The Nature of the Covenant — Helstrom’s portrayal of the Old Testament God as purely genocidal ignores the nuance of the biblical narrative, where divine judgment is always preceded by centuries of patience, warnings, and opportunities for repentance.
The ethic introduced by Jesus — “Love your enemies, bless those who curse you” — is the precise antidote to the cycle of violence she condemns. If the combatants in the current conflict followed Jesus’s teachings, the war would end.
Civic Religion vs. True Religion — Lesson 3 (Changing World of Christianity) highlights that the Roman Empire persecuted Christians because they refused to participate in the state’s civic religion. Ironically, Helstrom’s demand that Christianity conform to her political worldview is itself a call for a new civic religion — one where faith is judged solely by its political utility.
Conclusion
Helstrom’s article is a classic example of the Genetic Fallacy combined with a fundamental misunderstanding of ancient history. She mistakes the universal human longing for redemption — reflected in the myths, rituals, and symbols of countless cultures — as evidence of “theft,” rather than recognizing it as a shared spiritual hunger woven into the human story. And she attributes the failures of apostate Christendom to the person of Jesus Christ, collapsing centuries of political corruption, imperial ambition, and theological distortion into a single, simplistic accusation.
The evidence tells a different story.
As the historical examination shows — the similarities between ancient religions do not point to plagiarism but to pattern — echoes of truth scattered across civilizations, preparing the world for a moment when myth became history. The Mystery Cults offered symbolic cycles; Christianity proclaimed an event. Pagan gods died every winter; Jesus died once in history and rose once in history. The parallels are not theft — they are prophecy.

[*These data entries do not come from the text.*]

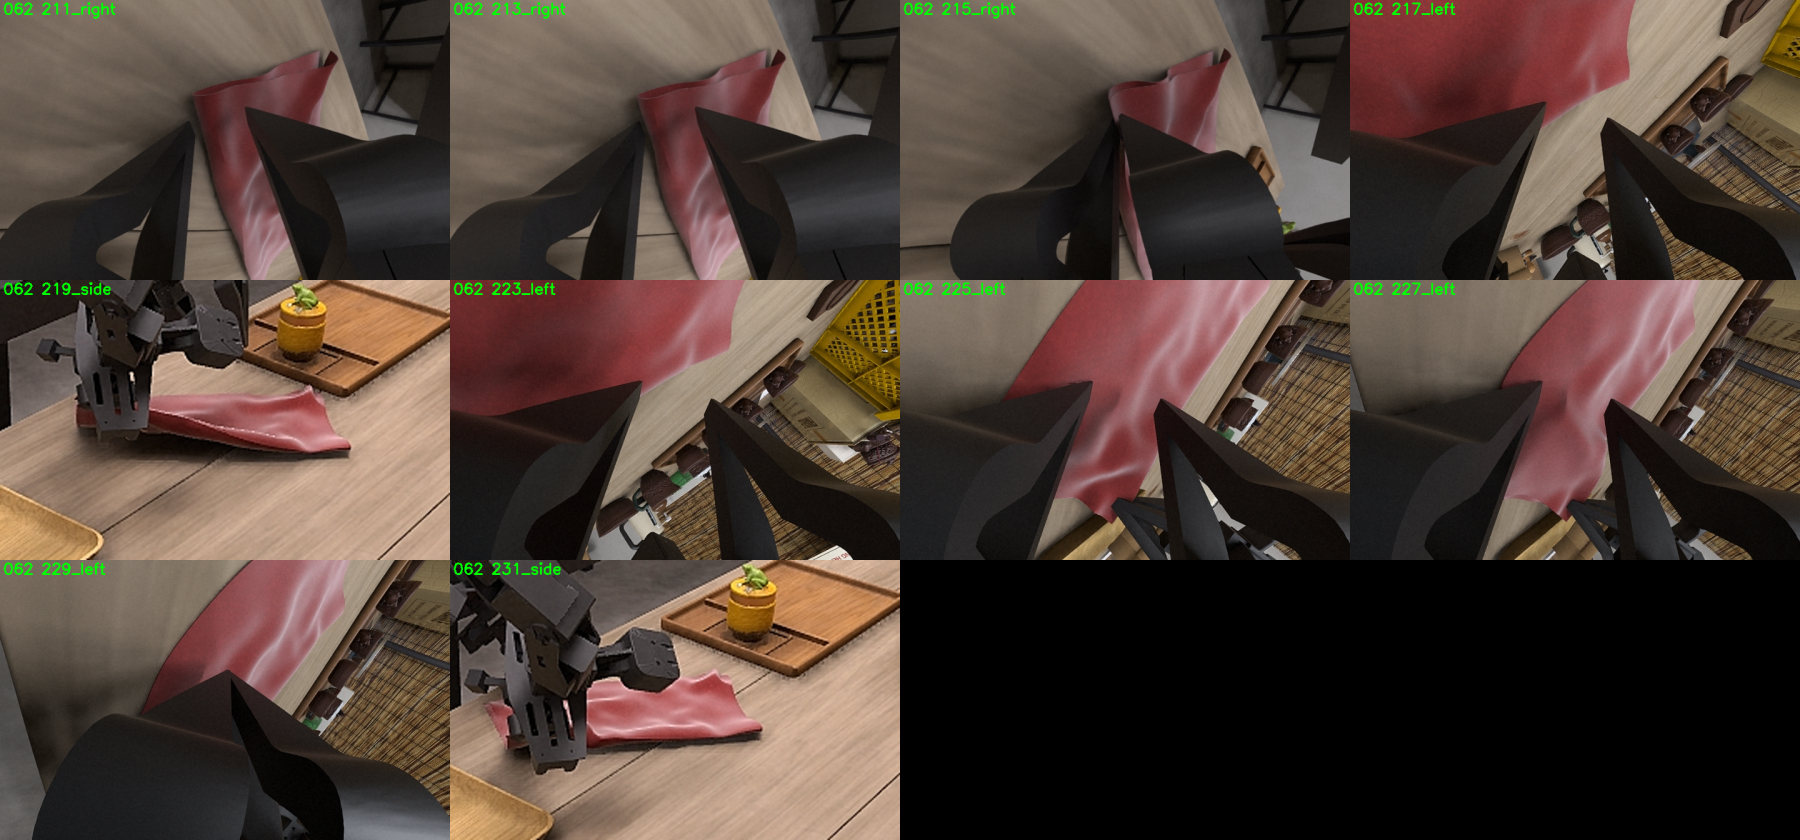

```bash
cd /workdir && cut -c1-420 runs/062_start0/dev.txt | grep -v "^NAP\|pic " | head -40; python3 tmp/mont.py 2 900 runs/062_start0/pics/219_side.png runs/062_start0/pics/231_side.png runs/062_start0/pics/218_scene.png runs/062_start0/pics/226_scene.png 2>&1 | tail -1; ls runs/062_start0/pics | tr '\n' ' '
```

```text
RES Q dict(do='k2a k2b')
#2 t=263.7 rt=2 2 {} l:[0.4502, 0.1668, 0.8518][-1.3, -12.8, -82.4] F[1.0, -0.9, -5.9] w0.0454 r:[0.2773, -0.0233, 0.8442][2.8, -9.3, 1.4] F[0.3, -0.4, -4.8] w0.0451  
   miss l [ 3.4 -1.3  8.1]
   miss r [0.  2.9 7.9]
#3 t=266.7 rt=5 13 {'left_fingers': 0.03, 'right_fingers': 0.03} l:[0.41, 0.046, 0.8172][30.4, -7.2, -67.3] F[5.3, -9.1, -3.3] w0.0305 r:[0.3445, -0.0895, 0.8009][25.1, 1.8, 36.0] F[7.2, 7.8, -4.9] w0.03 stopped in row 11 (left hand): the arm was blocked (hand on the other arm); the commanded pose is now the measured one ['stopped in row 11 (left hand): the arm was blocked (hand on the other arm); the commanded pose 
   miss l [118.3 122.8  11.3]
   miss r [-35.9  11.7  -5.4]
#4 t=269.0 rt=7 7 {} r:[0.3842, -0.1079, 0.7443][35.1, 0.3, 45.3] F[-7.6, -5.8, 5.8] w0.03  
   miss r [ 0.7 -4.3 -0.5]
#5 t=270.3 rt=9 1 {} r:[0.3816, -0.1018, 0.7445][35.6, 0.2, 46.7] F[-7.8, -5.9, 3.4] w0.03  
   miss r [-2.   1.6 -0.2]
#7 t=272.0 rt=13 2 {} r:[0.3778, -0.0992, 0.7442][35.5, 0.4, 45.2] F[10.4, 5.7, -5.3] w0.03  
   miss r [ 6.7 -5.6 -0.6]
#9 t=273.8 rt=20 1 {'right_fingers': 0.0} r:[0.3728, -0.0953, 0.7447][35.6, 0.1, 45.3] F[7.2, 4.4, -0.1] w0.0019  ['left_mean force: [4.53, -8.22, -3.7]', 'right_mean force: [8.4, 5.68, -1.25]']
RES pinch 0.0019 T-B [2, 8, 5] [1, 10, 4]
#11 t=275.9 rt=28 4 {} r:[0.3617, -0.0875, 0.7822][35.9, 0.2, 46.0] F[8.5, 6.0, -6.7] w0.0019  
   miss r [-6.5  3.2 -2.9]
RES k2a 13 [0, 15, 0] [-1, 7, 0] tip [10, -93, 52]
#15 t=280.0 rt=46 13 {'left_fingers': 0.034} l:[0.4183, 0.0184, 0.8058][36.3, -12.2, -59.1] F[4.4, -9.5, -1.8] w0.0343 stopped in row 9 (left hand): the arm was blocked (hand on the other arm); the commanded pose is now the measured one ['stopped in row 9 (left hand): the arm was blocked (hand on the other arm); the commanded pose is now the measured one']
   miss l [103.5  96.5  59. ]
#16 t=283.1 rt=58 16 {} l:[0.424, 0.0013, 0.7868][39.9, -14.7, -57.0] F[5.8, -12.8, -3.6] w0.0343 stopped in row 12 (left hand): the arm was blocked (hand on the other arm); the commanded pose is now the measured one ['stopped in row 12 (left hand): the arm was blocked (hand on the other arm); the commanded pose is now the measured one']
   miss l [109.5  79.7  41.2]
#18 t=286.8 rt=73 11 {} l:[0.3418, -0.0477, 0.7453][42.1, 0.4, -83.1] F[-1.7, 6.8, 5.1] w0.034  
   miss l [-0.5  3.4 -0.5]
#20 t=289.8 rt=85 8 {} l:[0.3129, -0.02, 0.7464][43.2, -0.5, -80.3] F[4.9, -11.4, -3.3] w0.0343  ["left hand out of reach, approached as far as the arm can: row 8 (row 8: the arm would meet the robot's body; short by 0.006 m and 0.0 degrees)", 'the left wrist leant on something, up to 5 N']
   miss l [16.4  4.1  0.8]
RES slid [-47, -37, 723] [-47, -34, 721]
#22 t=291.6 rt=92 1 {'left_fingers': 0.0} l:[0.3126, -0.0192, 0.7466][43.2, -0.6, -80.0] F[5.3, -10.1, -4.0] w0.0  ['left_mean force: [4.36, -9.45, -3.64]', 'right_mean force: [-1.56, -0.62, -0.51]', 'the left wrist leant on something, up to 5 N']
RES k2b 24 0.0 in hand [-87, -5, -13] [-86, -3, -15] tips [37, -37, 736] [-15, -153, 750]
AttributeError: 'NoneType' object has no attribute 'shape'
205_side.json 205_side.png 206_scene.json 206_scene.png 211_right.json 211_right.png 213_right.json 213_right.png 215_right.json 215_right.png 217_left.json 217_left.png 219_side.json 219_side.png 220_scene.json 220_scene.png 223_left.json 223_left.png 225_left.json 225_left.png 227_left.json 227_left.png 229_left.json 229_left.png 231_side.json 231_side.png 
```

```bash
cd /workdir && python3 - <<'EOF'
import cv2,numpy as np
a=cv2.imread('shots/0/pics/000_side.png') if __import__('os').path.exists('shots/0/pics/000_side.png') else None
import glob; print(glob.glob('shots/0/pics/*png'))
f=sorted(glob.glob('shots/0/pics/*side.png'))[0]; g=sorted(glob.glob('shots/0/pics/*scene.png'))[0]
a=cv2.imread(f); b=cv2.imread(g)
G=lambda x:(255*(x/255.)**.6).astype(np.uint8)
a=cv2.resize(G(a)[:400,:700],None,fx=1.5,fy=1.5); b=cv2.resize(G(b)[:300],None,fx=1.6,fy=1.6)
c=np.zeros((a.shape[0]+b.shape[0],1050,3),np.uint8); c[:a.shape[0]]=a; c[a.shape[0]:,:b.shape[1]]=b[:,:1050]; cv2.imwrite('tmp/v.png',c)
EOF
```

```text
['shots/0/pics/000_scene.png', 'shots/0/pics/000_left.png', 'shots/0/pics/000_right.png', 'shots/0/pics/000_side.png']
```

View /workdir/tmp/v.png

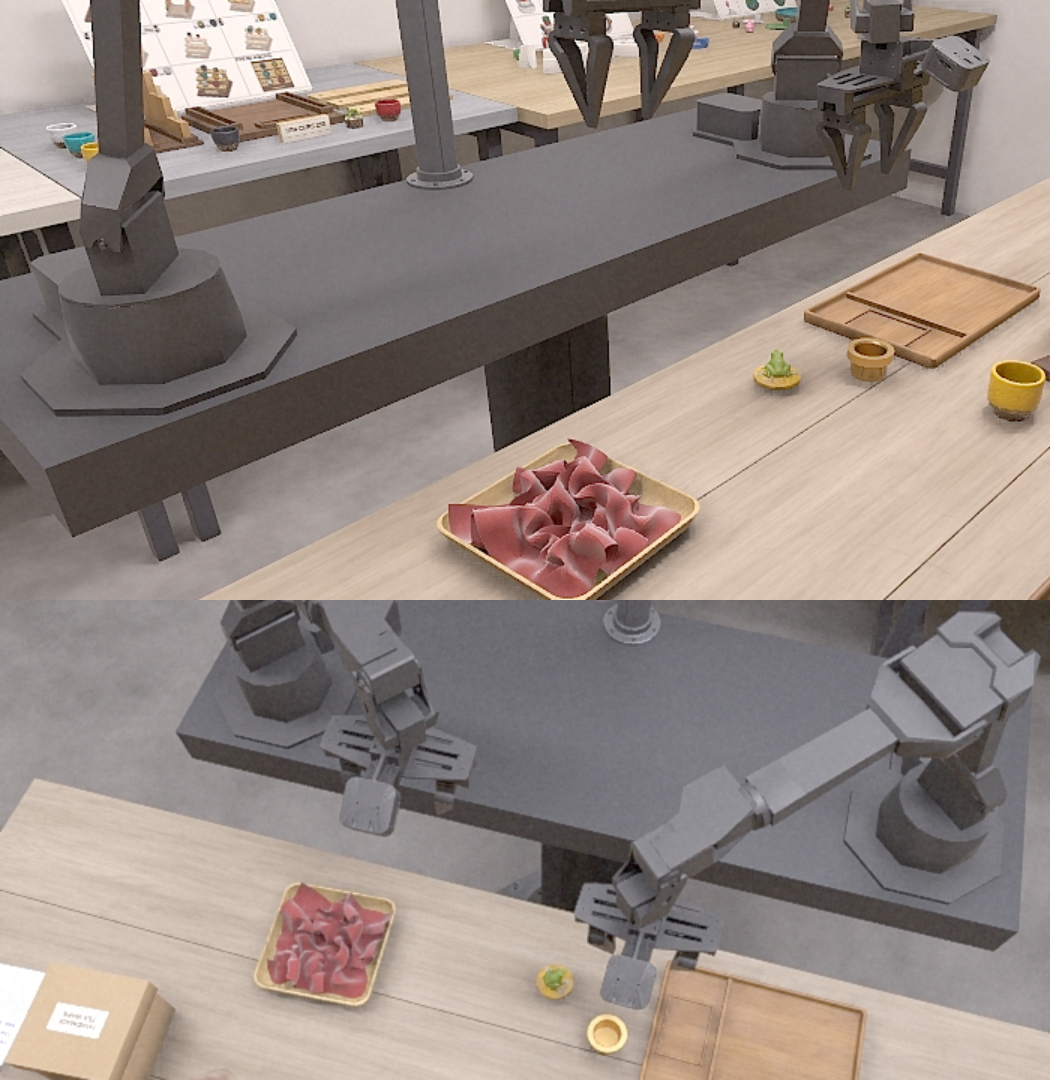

Likewise, the atrocities Helstrom cites are not the fruit of the gospel but the fruit of its abandonment. The Primitive Church was persecuted, not persecuting. It was pacifist, not imperial. It was a community of martyrs, not magistrates. The violence of the Crusades, the Inquisition, and modern geopolitics belongs to the era of decadent Christianity, not the teachings of Christ.
Restoration theology sharpens this distinction even further. It affirms that God has preserved a remnant of Israel, that the covenants remain intact, and that the gathering of both Jew and Gentile is central to the work of Christ in the last days. Far from erasing Israel, the Restoration restores Israel. Far from replacing the covenant, it renews it. Jacob 5’s Allegory of the Olive Tree stands as a scriptural rebuke to supersessionism: the Lord of the vineyard does not uproot Israel — He labors to save it.
In the end, the question is not whether Christianity stole from the ancient world, but whether the ancient world was whispering about something real. The patterns, the myths, the rituals, the longings — they all point forward, not backward. They point to a historical person, a historical resurrection, and a historical covenant that continues to unfold.
The truth is simple: Jesus did not cause genocide. Jesus is the cure for it. And the more we come unto Him, to follow Him — not the distortions of empire, nationalism, or apostasy — the more clearly, we see that the gospel is not a story of theft, but of restoration, reconciliation, and redemption.